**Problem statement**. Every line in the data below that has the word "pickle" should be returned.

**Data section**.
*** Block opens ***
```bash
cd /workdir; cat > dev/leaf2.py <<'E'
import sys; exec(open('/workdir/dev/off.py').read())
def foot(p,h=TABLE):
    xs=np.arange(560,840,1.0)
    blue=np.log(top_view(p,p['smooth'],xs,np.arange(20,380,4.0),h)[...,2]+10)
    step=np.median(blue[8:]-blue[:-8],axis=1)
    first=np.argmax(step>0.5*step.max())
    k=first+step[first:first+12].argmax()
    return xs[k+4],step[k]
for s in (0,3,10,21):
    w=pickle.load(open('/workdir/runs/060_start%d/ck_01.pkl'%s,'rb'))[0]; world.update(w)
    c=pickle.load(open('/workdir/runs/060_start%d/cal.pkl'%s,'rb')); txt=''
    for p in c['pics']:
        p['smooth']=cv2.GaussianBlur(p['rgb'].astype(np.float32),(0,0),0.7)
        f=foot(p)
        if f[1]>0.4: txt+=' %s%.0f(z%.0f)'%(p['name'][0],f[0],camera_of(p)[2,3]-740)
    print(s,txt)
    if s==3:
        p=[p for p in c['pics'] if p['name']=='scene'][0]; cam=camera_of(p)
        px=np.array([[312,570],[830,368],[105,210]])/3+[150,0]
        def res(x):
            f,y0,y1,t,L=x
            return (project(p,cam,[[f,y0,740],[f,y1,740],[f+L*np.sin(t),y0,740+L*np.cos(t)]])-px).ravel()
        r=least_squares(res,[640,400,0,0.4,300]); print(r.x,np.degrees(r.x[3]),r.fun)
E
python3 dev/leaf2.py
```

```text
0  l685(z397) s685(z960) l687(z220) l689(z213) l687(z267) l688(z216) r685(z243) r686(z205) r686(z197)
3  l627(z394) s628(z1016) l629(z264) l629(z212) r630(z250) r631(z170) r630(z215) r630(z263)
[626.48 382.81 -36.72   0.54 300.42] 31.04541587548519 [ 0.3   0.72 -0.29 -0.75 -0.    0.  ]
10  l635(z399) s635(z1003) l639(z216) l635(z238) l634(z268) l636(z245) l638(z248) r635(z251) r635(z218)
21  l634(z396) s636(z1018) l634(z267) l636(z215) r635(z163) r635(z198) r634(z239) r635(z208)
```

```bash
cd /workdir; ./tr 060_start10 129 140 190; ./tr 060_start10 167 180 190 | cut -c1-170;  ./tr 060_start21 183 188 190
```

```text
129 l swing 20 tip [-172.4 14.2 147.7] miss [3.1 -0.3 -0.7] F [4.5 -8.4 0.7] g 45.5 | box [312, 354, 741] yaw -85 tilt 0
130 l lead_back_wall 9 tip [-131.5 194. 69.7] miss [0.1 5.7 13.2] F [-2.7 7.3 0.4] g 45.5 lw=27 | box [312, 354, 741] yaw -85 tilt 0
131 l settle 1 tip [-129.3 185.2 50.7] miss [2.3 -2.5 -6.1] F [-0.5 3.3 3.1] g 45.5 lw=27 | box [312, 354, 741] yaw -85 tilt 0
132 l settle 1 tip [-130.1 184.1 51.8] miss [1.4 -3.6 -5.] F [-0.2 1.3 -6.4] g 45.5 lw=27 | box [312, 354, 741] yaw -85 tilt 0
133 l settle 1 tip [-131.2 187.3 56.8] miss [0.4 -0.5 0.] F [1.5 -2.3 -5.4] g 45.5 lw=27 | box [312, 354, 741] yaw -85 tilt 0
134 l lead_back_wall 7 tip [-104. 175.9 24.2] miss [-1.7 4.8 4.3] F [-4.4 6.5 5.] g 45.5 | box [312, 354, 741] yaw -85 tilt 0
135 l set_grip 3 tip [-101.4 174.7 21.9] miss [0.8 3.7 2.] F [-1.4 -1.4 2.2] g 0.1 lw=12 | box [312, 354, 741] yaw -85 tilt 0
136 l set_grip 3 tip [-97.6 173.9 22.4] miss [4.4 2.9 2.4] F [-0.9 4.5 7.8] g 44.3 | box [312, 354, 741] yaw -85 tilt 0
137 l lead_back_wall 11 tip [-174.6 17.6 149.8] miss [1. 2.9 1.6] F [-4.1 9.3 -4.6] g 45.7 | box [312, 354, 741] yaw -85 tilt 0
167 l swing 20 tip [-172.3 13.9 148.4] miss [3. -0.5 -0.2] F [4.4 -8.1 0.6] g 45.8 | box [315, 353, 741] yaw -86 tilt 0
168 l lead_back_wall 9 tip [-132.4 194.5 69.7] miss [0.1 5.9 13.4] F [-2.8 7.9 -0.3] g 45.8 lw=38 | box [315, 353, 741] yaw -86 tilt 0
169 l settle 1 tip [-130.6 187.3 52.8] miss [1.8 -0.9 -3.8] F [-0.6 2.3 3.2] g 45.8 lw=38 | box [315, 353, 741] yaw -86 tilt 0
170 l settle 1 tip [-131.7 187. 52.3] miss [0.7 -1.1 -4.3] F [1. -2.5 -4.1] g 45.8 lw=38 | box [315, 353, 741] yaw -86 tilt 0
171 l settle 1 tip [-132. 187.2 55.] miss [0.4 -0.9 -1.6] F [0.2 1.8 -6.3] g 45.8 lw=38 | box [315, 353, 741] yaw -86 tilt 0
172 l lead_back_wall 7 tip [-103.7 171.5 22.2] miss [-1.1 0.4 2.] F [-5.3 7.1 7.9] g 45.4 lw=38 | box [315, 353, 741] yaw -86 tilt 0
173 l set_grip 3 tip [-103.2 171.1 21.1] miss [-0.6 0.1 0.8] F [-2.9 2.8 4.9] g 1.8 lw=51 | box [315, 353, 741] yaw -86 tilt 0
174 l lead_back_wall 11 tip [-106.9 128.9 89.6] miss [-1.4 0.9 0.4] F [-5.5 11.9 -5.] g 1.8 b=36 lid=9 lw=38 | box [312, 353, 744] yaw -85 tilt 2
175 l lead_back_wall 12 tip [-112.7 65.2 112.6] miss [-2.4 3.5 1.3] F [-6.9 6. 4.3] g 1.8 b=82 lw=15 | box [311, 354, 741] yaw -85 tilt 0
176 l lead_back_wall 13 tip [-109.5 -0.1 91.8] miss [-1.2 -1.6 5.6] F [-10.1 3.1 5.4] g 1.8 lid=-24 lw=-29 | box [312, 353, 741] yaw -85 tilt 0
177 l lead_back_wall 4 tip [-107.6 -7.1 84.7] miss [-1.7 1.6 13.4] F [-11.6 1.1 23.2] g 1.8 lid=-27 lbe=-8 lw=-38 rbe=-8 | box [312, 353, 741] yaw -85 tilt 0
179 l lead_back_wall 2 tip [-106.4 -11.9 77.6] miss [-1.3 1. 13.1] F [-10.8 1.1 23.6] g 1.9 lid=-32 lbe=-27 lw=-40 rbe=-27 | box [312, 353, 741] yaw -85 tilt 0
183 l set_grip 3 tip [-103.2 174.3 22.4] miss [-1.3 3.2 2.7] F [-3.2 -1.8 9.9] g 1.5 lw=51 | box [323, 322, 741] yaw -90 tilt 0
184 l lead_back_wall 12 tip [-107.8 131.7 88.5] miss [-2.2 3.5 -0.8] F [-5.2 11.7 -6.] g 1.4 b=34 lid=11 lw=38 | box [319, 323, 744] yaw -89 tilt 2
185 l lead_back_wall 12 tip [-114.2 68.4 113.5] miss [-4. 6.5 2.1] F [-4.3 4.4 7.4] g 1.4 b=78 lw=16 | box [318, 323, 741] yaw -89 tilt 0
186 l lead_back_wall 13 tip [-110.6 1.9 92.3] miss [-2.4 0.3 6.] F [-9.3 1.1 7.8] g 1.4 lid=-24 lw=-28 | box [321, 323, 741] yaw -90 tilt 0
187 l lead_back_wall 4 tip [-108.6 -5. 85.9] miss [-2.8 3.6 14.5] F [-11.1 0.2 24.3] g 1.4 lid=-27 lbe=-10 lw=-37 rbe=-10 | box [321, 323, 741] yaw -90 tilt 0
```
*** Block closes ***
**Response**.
    w=pickle.load(open('/workdir/runs/060_start%d/ck_01.pkl'%s,'rb'))[0]; world.update(w)
    c=pickle.load(open('/workdir/runs/060_start%d/cal.pkl'%s,'rb')); txt=''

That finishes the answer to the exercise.